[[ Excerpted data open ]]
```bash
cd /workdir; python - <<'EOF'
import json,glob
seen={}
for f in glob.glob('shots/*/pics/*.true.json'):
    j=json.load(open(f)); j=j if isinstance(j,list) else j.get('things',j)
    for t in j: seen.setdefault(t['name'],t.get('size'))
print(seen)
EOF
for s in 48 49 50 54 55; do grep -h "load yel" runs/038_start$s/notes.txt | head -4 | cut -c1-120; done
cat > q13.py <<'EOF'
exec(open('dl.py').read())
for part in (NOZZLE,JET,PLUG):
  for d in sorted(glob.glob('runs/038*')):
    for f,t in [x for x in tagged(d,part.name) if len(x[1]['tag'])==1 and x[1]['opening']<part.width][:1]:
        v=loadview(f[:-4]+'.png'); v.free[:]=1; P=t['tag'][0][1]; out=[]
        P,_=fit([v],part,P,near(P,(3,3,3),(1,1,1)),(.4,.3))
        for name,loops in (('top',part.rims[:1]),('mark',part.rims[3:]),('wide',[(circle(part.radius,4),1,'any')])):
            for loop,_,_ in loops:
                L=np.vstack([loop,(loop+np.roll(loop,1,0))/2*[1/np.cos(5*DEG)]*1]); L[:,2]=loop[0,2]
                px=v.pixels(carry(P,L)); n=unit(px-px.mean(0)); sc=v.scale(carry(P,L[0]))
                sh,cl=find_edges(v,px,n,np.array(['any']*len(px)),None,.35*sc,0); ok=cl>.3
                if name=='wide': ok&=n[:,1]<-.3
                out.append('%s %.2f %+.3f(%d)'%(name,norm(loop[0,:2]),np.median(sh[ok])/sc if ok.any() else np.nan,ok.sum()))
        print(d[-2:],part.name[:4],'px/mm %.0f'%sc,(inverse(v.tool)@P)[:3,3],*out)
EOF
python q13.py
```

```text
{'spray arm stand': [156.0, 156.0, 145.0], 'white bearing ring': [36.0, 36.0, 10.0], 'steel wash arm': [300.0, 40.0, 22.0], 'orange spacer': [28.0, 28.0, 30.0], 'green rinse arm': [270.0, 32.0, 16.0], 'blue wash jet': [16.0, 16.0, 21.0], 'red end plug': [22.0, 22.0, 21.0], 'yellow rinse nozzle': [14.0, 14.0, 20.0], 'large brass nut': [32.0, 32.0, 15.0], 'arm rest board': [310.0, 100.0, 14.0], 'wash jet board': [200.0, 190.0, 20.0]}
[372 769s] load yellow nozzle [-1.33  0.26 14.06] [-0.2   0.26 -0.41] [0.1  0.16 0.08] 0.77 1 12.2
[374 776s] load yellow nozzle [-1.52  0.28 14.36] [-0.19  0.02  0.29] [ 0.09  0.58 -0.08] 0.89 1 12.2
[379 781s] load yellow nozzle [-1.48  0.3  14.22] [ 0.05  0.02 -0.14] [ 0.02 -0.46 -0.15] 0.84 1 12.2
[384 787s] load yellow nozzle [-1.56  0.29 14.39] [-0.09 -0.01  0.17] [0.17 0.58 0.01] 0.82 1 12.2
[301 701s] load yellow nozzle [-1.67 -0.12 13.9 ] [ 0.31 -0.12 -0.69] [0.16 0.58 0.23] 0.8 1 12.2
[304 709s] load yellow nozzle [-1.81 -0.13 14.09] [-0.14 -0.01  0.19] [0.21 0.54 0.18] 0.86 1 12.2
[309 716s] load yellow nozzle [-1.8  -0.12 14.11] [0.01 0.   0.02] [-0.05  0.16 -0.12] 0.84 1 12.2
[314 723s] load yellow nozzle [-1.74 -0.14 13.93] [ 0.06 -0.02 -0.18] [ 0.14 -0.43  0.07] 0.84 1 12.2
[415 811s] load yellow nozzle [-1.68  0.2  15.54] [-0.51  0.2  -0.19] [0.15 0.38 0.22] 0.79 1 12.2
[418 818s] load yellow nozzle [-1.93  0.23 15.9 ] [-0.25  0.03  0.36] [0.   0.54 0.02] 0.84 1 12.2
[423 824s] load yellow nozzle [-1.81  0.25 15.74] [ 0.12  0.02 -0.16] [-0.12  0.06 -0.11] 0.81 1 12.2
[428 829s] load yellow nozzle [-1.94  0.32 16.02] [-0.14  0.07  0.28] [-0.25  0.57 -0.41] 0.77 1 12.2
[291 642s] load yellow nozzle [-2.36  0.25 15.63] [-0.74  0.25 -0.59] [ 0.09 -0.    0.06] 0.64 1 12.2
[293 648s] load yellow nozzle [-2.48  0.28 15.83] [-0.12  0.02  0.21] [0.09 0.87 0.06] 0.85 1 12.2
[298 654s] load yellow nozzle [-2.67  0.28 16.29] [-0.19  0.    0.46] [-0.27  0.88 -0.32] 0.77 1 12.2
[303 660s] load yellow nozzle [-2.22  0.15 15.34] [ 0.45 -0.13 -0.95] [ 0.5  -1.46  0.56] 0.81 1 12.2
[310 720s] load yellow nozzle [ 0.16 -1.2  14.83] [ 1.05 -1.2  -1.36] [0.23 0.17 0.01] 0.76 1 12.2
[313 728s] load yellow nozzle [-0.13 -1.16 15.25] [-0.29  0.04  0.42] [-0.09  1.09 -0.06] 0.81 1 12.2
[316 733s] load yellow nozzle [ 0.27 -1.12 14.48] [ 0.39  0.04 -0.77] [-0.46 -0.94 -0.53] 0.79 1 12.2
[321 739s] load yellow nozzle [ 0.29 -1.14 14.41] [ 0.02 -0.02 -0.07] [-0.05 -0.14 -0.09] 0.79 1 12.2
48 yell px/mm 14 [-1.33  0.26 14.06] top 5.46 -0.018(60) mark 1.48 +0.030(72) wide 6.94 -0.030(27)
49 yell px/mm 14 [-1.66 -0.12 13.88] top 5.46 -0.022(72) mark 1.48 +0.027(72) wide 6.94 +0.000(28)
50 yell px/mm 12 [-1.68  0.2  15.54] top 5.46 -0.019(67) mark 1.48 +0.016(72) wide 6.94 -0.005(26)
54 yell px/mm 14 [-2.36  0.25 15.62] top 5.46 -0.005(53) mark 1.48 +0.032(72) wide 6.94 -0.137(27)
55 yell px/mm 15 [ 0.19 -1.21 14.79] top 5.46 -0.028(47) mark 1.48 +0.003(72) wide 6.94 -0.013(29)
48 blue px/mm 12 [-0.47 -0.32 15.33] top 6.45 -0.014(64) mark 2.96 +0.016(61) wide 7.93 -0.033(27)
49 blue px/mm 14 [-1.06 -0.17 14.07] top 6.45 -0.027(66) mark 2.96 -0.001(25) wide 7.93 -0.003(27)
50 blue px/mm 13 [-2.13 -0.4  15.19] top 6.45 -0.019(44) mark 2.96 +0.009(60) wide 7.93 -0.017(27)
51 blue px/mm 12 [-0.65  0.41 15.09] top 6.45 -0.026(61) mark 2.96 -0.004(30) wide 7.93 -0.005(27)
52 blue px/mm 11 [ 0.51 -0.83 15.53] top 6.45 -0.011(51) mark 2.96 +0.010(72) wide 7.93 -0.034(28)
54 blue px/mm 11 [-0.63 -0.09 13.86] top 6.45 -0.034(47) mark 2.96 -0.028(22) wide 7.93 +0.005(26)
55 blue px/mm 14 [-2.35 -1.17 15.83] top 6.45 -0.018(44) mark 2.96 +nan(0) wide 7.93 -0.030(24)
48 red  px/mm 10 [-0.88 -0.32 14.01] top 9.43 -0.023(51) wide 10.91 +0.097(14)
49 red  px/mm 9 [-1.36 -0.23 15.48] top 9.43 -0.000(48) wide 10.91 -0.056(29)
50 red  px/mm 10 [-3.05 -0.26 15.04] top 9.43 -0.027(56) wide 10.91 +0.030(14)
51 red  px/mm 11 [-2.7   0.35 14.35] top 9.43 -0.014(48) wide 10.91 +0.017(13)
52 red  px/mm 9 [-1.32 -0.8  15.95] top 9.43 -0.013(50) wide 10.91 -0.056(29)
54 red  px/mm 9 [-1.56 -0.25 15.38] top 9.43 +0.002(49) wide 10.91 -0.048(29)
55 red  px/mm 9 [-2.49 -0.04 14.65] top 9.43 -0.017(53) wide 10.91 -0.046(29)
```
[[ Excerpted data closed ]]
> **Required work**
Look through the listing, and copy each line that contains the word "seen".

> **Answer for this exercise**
seen={}
    for t in j: seen.setdefault(t['name'],t.get('size'))
print(seen)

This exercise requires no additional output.